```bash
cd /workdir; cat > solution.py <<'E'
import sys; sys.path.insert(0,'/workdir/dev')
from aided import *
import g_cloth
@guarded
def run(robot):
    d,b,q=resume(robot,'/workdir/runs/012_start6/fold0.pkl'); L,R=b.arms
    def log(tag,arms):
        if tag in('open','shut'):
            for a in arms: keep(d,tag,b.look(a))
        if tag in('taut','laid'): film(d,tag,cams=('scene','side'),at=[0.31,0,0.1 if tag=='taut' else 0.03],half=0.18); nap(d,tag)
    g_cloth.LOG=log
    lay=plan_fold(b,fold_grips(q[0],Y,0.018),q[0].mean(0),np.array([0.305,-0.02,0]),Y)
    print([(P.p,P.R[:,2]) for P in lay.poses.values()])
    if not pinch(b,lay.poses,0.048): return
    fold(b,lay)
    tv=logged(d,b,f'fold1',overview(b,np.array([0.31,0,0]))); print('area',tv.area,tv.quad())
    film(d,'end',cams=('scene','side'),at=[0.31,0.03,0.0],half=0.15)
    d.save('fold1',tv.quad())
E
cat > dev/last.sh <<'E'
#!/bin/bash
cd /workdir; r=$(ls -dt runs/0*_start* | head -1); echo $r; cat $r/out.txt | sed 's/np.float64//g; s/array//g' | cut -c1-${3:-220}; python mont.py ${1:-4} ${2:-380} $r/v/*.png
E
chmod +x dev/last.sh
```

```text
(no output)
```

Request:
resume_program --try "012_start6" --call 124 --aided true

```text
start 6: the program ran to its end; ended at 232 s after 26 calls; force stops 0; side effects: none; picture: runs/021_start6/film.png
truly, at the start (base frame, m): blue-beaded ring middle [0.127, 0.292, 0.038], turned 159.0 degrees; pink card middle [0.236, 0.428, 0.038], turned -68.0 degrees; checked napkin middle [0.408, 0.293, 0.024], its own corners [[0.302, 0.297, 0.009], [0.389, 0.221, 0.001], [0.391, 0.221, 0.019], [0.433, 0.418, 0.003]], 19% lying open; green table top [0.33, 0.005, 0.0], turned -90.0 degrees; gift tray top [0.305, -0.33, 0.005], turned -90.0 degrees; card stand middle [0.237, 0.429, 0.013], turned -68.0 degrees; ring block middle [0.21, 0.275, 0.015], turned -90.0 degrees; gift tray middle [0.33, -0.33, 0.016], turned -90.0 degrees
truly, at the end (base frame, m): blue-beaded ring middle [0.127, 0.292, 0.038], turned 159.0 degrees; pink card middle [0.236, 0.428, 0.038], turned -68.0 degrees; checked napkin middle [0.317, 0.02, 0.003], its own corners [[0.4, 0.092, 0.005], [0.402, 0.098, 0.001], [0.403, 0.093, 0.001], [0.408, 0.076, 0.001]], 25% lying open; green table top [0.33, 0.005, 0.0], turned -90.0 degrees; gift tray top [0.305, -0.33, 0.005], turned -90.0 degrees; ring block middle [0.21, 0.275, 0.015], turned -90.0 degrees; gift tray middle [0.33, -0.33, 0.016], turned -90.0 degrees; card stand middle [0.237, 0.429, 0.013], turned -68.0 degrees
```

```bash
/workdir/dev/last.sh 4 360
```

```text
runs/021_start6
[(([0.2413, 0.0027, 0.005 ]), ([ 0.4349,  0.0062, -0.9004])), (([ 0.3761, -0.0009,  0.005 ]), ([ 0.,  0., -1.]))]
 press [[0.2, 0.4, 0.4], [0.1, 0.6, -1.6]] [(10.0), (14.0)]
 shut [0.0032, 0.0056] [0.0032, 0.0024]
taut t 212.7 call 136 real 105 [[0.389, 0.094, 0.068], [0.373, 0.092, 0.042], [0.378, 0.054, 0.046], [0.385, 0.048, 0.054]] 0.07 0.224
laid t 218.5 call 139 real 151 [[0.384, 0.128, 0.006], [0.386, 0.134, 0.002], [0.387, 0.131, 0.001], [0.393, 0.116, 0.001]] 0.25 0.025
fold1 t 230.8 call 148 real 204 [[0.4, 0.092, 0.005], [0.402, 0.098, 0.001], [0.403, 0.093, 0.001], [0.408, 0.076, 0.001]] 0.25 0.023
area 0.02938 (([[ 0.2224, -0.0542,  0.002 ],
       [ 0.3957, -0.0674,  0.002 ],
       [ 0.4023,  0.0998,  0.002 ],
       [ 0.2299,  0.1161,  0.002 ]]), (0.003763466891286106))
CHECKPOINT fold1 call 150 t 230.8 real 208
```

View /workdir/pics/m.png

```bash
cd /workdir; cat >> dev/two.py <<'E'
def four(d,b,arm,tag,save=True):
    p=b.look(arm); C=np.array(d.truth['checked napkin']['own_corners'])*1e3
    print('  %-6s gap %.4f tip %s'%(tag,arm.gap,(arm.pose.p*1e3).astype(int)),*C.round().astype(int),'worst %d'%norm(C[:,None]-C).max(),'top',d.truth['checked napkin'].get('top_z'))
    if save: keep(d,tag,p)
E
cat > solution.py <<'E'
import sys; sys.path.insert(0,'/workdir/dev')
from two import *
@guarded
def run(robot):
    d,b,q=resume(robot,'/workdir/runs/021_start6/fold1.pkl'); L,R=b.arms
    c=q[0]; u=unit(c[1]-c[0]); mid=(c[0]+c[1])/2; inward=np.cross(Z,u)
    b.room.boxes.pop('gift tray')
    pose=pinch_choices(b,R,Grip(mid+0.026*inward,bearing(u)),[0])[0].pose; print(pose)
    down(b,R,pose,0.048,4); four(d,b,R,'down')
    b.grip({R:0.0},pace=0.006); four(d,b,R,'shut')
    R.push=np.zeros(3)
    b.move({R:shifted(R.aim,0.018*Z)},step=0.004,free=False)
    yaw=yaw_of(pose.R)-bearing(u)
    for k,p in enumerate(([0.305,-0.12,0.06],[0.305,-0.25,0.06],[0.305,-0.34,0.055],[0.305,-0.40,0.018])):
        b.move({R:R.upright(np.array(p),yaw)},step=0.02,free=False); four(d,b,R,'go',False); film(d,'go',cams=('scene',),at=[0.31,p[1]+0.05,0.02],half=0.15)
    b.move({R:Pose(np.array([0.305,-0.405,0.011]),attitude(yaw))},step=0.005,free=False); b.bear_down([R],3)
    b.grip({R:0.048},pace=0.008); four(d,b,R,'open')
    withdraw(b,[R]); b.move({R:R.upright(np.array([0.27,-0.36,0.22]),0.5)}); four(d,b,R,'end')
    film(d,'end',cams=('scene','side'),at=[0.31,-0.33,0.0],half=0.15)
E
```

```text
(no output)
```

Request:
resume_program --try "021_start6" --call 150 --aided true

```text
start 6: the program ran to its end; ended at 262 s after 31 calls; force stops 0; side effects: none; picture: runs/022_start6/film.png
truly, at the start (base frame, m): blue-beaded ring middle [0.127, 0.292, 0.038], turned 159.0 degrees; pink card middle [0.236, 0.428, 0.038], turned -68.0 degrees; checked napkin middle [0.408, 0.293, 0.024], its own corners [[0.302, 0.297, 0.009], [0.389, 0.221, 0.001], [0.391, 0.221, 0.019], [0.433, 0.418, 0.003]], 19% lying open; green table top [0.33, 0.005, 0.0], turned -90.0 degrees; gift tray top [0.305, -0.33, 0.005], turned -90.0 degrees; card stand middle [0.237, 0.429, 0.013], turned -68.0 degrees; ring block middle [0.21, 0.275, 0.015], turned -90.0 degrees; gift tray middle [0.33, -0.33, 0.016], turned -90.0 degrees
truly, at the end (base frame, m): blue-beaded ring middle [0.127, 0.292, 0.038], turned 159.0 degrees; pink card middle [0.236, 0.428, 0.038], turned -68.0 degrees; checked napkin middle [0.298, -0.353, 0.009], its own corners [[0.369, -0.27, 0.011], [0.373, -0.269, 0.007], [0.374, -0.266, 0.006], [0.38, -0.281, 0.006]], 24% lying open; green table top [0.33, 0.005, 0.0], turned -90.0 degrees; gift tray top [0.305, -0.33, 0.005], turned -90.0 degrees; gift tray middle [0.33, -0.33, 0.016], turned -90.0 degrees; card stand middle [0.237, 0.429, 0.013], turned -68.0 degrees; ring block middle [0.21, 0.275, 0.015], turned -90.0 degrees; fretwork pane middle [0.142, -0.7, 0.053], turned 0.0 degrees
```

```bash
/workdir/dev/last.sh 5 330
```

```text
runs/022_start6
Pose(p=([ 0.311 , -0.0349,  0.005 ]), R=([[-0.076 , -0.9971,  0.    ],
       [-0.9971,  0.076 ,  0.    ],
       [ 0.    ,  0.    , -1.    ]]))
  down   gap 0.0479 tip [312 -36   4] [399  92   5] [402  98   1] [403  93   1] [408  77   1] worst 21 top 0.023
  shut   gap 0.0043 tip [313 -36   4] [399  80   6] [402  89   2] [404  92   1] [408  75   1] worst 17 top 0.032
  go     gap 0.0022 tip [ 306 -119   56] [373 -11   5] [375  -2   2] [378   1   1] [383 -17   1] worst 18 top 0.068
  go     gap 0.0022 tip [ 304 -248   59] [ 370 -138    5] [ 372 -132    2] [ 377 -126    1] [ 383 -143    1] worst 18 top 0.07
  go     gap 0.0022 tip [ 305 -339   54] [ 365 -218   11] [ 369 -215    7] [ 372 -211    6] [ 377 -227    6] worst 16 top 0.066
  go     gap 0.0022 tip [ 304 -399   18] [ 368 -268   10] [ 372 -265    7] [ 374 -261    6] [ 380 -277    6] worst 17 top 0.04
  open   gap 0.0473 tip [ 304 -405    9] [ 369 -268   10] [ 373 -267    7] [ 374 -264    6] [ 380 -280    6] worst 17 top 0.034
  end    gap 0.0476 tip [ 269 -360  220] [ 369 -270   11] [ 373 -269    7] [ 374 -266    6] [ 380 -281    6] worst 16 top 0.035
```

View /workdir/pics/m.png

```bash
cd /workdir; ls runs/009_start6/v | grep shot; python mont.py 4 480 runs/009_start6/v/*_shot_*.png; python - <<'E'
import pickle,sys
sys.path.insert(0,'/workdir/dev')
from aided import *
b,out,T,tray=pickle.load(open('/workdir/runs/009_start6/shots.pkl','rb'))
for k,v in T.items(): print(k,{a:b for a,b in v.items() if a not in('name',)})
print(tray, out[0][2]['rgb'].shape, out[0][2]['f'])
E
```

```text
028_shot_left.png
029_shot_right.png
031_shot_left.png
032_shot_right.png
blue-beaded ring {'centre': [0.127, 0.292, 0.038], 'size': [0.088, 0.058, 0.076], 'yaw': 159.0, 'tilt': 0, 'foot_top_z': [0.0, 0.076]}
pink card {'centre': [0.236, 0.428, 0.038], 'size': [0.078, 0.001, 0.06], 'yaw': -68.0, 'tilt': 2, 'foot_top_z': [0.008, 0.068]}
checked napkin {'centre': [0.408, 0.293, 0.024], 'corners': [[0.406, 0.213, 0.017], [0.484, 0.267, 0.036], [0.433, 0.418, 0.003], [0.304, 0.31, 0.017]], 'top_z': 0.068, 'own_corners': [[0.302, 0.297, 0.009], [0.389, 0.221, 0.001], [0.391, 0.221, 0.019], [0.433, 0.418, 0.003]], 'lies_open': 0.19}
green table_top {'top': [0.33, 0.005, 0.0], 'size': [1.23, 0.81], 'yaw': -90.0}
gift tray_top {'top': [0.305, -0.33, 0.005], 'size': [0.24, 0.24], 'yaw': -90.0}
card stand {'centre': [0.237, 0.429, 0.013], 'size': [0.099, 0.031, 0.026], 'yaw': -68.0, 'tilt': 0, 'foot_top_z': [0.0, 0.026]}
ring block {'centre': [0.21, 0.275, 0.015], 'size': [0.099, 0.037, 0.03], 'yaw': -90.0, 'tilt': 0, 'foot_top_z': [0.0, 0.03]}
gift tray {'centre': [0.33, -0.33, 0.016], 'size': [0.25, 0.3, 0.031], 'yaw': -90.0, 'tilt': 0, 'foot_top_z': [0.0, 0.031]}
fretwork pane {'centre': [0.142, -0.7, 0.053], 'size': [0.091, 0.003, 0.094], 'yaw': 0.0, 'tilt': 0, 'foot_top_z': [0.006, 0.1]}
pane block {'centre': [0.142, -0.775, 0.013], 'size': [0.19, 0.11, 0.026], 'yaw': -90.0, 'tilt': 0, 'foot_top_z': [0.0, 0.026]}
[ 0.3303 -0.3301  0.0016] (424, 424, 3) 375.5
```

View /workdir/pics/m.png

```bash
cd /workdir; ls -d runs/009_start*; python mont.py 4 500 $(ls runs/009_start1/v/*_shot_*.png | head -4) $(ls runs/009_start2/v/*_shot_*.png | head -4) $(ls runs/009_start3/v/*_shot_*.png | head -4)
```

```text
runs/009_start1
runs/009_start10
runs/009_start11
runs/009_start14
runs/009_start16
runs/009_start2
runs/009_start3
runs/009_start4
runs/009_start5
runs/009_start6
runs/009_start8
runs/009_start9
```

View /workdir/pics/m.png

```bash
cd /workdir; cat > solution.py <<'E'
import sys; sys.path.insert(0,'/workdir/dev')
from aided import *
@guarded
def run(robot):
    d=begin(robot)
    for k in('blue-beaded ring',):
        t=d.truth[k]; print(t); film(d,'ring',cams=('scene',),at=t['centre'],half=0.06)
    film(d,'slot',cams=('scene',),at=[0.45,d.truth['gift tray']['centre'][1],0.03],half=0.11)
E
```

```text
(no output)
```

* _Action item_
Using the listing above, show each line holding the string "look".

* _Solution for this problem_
            for a in arms: keep(d,tag,b.look(a))
    p=b.look(arm); C=np.array(d.truth['checked napkin']['own_corners'])*1e3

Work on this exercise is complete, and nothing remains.